Lieu : Conservatoire Département Arts visuels École des Beaux Arts de Saint Omer

4 Rue Alphonse de Neuville, 62500 Saint-Omer, France

octobre 4, 2023 @ 19h00 21h30

Par le conservatoire département Arts visuels école Beaux Arts De SAint-Omer

L’habitat fait partie des besoins fondamentaux de l’homme.  D’ailleurs, un des critères d’une extrême pauvreté est souvent l’absence de logement.  Au Ier siècle avant JC, Vitruve développe dans son traité d’architecture l’idée de la cabane primitive aux origines de l’architecture. Les photographies de Nils Udo, artiste qui élabore des constructions à la fois « simples » et d’une rigueur souvent architecturale en n’utilisant que des éléments trouvés sur place, viennent s’inscrire dans cette expérience d’un abri originel. 

Si les premiers habitats ont répondu à un besoin de protection, au fur et à mesure, les espaces se sont divisés pour amener à plus d’intimité. L’habitat originel, vu comme un cocon, est à l’origine du Lit Clos des Frères Bouroullec. Version contemporaine de ce meuble de tradition bretonne, le Lit Clos interroge le lien entre l’intérieur et l’extérieur, entre le besoin d’intimité et la nécessité du lien social. Ses formes épurées rappellent à la fois le cocon originel tout en tirant vers les formes de l’art minimal. Conçu comme une cellule de l’isolement, il peut être monté, démonté, déplacé facilement au sein de l’espace d’habitation. 

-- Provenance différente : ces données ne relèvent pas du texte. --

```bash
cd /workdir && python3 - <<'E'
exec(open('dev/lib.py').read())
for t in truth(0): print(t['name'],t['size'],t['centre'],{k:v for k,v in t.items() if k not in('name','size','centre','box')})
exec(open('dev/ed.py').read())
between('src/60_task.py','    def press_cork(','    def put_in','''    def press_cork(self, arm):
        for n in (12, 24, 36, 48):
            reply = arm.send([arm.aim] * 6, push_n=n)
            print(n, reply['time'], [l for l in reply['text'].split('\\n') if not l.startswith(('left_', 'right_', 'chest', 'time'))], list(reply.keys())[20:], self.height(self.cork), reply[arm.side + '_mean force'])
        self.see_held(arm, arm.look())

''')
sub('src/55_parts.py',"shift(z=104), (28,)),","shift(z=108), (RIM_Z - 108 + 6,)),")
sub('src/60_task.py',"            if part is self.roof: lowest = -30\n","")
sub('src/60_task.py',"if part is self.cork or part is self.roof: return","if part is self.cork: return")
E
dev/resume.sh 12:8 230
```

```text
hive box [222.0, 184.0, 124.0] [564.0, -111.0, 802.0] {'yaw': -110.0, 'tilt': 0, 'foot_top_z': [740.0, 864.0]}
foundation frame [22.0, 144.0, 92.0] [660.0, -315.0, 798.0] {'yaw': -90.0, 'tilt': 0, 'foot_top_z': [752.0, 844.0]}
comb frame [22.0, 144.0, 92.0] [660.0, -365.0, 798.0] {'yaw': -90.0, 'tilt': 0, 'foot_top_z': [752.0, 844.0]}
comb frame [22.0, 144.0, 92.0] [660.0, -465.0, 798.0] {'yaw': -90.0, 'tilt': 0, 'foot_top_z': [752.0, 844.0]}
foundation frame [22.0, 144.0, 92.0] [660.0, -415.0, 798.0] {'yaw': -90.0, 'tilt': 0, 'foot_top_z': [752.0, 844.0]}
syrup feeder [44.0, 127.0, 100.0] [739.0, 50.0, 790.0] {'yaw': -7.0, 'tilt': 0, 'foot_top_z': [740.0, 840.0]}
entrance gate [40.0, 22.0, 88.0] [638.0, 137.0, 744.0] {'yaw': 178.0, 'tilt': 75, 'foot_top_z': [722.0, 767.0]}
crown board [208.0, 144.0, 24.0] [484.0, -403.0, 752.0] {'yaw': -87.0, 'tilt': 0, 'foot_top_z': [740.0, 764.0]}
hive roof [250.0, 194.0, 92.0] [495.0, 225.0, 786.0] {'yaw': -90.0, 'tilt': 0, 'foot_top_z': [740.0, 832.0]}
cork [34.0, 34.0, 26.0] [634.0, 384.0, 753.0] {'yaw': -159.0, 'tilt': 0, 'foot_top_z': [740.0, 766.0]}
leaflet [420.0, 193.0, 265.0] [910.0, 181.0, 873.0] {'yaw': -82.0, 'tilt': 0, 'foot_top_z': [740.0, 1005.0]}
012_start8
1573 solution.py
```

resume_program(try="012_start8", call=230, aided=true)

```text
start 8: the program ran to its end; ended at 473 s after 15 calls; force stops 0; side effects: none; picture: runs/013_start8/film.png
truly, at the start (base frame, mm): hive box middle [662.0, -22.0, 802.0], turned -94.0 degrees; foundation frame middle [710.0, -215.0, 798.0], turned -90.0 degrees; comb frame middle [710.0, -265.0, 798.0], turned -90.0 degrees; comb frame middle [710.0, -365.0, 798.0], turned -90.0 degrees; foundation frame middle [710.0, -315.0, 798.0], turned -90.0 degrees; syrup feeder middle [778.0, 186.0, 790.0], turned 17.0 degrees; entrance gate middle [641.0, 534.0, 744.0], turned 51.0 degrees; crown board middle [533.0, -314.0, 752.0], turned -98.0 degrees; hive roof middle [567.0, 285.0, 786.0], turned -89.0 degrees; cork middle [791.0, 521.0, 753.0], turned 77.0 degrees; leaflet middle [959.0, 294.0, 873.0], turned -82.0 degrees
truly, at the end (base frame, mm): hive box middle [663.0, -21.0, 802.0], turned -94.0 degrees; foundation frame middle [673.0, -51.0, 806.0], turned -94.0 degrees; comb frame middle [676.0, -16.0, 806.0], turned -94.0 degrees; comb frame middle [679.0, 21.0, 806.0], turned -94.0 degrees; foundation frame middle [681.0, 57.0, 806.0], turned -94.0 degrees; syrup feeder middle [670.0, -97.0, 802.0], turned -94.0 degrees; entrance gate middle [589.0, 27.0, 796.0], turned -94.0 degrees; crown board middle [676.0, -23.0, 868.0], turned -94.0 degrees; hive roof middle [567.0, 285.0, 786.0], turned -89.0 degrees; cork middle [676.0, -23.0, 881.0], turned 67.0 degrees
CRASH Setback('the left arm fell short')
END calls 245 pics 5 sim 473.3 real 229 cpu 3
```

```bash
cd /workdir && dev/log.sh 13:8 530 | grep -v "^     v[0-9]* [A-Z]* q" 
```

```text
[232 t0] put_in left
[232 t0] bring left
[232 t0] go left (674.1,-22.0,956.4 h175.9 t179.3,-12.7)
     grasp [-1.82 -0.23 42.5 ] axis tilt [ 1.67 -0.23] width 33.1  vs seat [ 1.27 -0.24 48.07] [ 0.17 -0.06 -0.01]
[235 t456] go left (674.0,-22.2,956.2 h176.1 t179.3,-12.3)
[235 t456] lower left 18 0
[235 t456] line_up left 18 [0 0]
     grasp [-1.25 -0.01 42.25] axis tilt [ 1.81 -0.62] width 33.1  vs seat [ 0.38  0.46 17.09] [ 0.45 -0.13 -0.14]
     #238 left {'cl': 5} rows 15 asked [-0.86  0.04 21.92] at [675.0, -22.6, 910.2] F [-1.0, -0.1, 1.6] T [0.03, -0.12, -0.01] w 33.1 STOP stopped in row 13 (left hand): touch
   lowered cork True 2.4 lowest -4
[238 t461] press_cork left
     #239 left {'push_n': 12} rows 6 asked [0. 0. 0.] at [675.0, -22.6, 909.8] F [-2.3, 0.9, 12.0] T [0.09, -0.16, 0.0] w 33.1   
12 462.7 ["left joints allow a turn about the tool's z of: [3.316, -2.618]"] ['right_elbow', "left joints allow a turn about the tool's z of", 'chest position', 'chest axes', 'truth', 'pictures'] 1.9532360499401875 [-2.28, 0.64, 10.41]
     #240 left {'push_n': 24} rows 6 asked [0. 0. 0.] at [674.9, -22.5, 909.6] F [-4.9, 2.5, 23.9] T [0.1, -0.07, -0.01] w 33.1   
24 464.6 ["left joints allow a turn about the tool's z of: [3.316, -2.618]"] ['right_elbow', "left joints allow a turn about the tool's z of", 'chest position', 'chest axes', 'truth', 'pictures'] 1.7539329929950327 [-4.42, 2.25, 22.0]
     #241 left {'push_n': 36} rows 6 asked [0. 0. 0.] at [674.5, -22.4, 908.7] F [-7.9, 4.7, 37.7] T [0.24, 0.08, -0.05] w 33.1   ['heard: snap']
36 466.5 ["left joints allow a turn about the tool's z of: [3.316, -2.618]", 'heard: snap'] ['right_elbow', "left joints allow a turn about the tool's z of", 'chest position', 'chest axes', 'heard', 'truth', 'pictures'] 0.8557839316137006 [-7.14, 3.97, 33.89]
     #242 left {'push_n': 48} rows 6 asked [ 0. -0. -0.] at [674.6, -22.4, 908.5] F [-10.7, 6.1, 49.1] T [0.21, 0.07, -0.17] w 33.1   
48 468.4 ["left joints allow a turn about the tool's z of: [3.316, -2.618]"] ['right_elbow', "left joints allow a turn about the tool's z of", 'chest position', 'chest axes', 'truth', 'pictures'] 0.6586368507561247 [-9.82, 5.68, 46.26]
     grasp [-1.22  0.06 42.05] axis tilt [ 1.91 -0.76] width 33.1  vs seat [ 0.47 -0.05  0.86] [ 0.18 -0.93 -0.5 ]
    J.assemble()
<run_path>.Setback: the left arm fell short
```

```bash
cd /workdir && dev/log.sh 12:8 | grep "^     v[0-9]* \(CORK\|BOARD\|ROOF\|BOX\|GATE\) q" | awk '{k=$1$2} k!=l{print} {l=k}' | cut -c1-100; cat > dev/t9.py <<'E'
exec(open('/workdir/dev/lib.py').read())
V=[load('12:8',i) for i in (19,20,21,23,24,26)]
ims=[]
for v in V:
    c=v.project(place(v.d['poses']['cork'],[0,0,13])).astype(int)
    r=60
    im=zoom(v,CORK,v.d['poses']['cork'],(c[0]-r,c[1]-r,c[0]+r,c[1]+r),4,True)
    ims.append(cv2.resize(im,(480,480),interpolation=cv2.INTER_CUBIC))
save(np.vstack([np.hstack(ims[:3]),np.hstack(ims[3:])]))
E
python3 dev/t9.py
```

Cette perception d’un habitat comme cellule se retrouve dans les problèmes liés aux nomadismes des populations. Les photographies de Bruno Serralongues montrent ces abris précaires qui se développent autour de Calais, suite à la fermeture du centre de Sangatte. Les images de Bruno Serralongues abordent un des enjeux majeurs de nos sociétés contemporaines, conséquences du dérèglement climatique : le déplacement des populations.  Dans l’urgence, les hommes construisent des abris de fortune, reprenant la forme de petites grottes, fabriquées avec des objets de rebut de la société contemporaine. 

Il est intéressant de constater que la cellule désigne à la fois l’élément de base d’un organisme vivant et l’unité de base de l’habitat.  Dans le domaine du logement, elle peut se suffire à elle-même, comme croître et se multiplier pour permettre une modularité des besoins et des espaces. Cette unité de base est à la source des premiers habitats humains et revient sur le devant de la scène dans des situations d’urgence, mais aussi comme une réponse à l’architecture des espaces et des besoins humains.